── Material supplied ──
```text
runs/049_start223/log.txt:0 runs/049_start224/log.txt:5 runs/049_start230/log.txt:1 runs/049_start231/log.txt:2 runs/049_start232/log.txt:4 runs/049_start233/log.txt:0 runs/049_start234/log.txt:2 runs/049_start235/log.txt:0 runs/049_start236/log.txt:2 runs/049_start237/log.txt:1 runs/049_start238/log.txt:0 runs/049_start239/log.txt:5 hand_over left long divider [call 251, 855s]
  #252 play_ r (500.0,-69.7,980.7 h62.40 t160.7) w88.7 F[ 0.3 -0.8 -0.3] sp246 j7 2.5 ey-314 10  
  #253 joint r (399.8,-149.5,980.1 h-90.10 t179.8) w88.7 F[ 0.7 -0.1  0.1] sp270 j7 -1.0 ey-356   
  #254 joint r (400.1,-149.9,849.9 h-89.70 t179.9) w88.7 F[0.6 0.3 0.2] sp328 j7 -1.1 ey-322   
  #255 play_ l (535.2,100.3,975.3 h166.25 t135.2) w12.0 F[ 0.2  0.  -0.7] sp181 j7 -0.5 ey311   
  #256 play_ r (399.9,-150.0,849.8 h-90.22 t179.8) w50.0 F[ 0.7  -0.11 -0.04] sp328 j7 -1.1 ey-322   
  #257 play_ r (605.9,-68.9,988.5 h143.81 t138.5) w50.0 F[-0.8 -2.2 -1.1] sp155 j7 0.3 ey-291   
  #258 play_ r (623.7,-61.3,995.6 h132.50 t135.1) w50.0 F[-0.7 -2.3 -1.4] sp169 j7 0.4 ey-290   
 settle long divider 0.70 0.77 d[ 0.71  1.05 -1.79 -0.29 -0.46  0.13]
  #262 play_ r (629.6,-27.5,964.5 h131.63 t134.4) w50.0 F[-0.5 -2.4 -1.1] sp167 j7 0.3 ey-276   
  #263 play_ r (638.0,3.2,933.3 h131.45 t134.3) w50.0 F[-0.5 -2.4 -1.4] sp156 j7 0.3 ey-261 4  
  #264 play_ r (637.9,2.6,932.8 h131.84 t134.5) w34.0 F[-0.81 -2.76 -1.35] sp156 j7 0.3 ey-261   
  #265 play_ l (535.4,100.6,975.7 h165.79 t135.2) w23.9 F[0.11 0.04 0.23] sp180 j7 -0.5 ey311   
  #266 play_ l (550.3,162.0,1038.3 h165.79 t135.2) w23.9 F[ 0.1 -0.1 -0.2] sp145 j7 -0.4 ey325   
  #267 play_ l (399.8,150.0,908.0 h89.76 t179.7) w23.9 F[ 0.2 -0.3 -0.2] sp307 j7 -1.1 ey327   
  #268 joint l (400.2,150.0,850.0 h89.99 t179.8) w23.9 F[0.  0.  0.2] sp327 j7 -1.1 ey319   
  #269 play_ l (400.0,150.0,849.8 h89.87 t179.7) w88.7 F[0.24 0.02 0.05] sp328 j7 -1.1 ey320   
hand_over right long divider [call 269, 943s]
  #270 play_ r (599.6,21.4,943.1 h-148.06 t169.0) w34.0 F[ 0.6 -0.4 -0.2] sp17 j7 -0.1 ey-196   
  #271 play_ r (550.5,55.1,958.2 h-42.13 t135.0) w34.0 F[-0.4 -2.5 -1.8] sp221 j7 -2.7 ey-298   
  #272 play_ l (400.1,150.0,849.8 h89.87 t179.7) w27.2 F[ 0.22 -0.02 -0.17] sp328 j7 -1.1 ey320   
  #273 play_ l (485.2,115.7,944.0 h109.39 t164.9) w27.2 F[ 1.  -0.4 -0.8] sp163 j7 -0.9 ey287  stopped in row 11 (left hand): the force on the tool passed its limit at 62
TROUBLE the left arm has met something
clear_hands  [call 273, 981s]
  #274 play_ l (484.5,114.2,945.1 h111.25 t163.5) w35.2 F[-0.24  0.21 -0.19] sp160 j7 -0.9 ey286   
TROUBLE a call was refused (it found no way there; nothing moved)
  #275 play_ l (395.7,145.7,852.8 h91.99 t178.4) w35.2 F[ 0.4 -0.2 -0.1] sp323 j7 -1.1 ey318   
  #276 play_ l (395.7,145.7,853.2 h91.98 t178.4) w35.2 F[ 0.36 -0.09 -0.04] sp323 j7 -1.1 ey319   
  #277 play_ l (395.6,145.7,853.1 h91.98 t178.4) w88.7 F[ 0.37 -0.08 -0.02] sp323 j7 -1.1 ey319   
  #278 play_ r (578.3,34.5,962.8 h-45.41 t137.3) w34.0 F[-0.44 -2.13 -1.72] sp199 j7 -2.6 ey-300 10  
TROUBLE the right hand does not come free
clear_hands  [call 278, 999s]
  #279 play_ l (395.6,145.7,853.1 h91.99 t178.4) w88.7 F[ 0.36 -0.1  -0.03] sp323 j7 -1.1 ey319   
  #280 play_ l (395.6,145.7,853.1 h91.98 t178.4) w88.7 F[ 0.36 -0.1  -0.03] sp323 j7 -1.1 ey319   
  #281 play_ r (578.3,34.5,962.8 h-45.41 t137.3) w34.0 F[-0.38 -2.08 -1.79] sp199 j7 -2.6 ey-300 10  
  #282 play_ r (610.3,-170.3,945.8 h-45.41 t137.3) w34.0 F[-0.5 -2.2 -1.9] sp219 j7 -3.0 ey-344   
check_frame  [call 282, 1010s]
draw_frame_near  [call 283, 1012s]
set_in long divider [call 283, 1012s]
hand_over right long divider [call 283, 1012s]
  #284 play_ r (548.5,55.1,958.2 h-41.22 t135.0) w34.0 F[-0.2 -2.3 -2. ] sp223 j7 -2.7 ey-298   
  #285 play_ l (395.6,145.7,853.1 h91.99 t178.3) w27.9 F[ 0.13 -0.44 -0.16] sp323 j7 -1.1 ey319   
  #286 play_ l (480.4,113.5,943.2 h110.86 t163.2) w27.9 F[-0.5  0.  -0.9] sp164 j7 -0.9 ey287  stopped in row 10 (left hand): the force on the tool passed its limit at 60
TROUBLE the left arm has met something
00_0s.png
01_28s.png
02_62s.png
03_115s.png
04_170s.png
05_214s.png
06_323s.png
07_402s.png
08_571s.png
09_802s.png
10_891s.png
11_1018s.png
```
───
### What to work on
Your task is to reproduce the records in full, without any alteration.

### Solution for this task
```text
runs/049_start223/log.txt:0 runs/049_start224/log.txt:5 runs/049_start230/log.txt:1 runs/049_start231/log.txt:2 runs/049_start232/log.txt:4 runs/049_start233/log.txt:0 runs/049_start234/log.txt:2 runs/049_start235/log.txt:0 runs/049_start236/log.txt:2 runs/049_start237/log.txt:1 runs/049_start238/log.txt:0 runs/049_start239/log.txt:5 hand_over left long divider [call 251, 855s]
  #252 play_ r (500.0,-69.7,980.7 h62.40 t160.7) w88.7 F[ 0.3 -0.8 -0.3] sp246 j7 2.5 ey-314 10  
  #253 joint r (399.8,-149.5,980.1 h-90.10 t179.8) w88.7 F[ 0.7 -0.1  0.1] sp270 j7 -1.0 ey-356   
  #254 joint r (400.1,-149.9,849.9 h-89.70 t179.9) w88.7 F[0.6 0.3 0.2] sp328 j7 -1.1 ey-322   
  #255 play_ l (535.2,100.3,975.3 h166.25 t135.2) w12.0 F[ 0.2  0.  -0.7] sp181 j7 -0.5 ey311   
  #256 play_ r (399.9,-150.0,849.8 h-90.22 t179.8) w50.0 F[ 0.7  -0.11 -0.04] sp328 j7 -1.1 ey-322   
  #257 play_ r (605.9,-68.9,988.5 h143.81 t138.5) w50.0 F[-0.8 -2.2 -1.1] sp155 j7 0.3 ey-291   
  #258 play_ r (623.7,-61.3,995.6 h132.50 t135.1) w50.0 F[-0.7 -2.3 -1.4] sp169 j7 0.4 ey-290   
 settle long divider 0.70 0.77 d[ 0.71  1.05 -1.79 -0.29 -0.46  0.13]
  #262 play_ r (629.6,-27.5,964.5 h131.63 t134.4) w50.0 F[-0.5 -2.4 -1.1] sp167 j7 0.3 ey-276   
  #263 play_ r (638.0,3.2,933.3 h131.45 t134.3) w50.0 F[-0.5 -2.4 -1.4] sp156 j7 0.3 ey-261 4  
  #264 play_ r (637.9,2.6,932.8 h131.84 t134.5) w34.0 F[-0.81 -2.76 -1.35] sp156 j7 0.3 ey-261   
  #265 play_ l (535.4,100.6,975.7 h165.79 t135.2) w23.9 F[0.11 0.04 0.23] sp180 j7 -0.5 ey311   
  #266 play_ l (550.3,162.0,1038.3 h165.79 t135.2) w23.9 F[ 0.1 -0.1 -0.2] sp145 j7 -0.4 ey325   
  #267 play_ l (399.8,150.0,908.0 h89.76 t179.7) w23.9 F[ 0.2 -0.3 -0.2] sp307 j7 -1.1 ey327   
  #268 joint l (400.2,150.0,850.0 h89.99 t179.8) w23.9 F[0.  0.  0.2] sp327 j7 -1.1 ey319   
  #269 play_ l (400.0,150.0,849.8 h89.87 t179.7) w88.7 F[0.24 0.02 0.05] sp328 j7 -1.1 ey320   
hand_over right long divider [call 269, 943s]
  #270 play_ r (599.6,21.4,943.1 h-148.06 t169.0) w34.0 F[ 0.6 -0.4 -0.2] sp17 j7 -0.1 ey-196   
  #271 play_ r (550.5,55.1,958.2 h-42.13 t135.0) w34.0 F[-0.4 -2.5 -1.8] sp221 j7 -2.7 ey-298   
  #272 play_ l (400.1,150.0,849.8 h89.87 t179.7) w27.2 F[ 0.22 -0.02 -0.17] sp328 j7 -1.1 ey320   
  #273 play_ l (485.2,115.7,944.0 h109.39 t164.9) w27.2 F[ 1.  -0.4 -0.8] sp163 j7 -0.9 ey287  stopped in row 11 (left hand): the force on the tool passed its limit at 62
TROUBLE the left arm has met something
clear_hands  [call 273, 981s]
  #274 play_ l (484.5,114.2,945.1 h111.25 t163.5) w35.2 F[-0.24  0.21 -0.19] sp160 j7 -0.9 ey286   
TROUBLE a call was refused (it found no way there; nothing moved)
  #275 play_ l (395.7,145.7,852.8 h91.99 t178.4) w35.2 F[ 0.4 -0.2 -0.1] sp323 j7 -1.1 ey318   
  #276 play_ l (395.7,145.7,853.2 h91.98 t178.4) w35.2 F[ 0.36 -0.09 -0.04] sp323 j7 -1.1 ey319   
  #277 play_ l (395.6,145.7,853.1 h91.98 t178.4) w88.7 F[ 0.37 -0.08 -0.02] sp323 j7 -1.1 ey319   
  #278 play_ r (578.3,34.5,962.8 h-45.41 t137.3) w34.0 F[-0.44 -2.13 -1.72] sp199 j7 -2.6 ey-300 10  
TROUBLE the right hand does not come free
clear_hands  [call 278, 999s]
  #279 play_ l (395.6,145.7,853.1 h91.99 t178.4) w88.7 F[ 0.36 -0.1  -0.03] sp323 j7 -1.1 ey319   
  #280 play_ l (395.6,145.7,853.1 h91.98 t178.4) w88.7 F[ 0.36 -0.1  -0.03] sp323 j7 -1.1 ey319   
  #281 play_ r (578.3,34.5,962.8 h-45.41 t137.3) w34.0 F[-0.38 -2.08 -1.79] sp199 j7 -2.6 ey-300 10  
  #282 play_ r (610.3,-170.3,945.8 h-45.41 t137.3) w34.0 F[-0.5 -2.2 -1.9] sp219 j7 -3.0 ey-344   
check_frame  [call 282, 1010s]
draw_frame_near  [call 283, 1012s]
set_in long divider [call 283, 1012s]
hand_over right long divider [call 283, 1012s]
  #284 play_ r (548.5,55.1,958.2 h-41.22 t135.0) w34.0 F[-0.2 -2.3 -2. ] sp223 j7 -2.7 ey-298   
  #285 play_ l (395.6,145.7,853.1 h91.99 t178.3) w27.9 F[ 0.13 -0.44 -0.16] sp323 j7 -1.1 ey319   
  #286 play_ l (480.4,113.5,943.2 h110.86 t163.2) w27.9 F[-0.5  0.  -0.9] sp164 j7 -0.9 ey287  stopped in row 10 (left hand): the force on the tool passed its limit at 60
TROUBLE the left arm has met something
00_0s.png
01_28s.png
02_62s.png
03_115s.png
04_170s.png
05_214s.png
06_323s.png
07_402s.png
08_571s.png
09_802s.png
10_891s.png
11_1018s.png
```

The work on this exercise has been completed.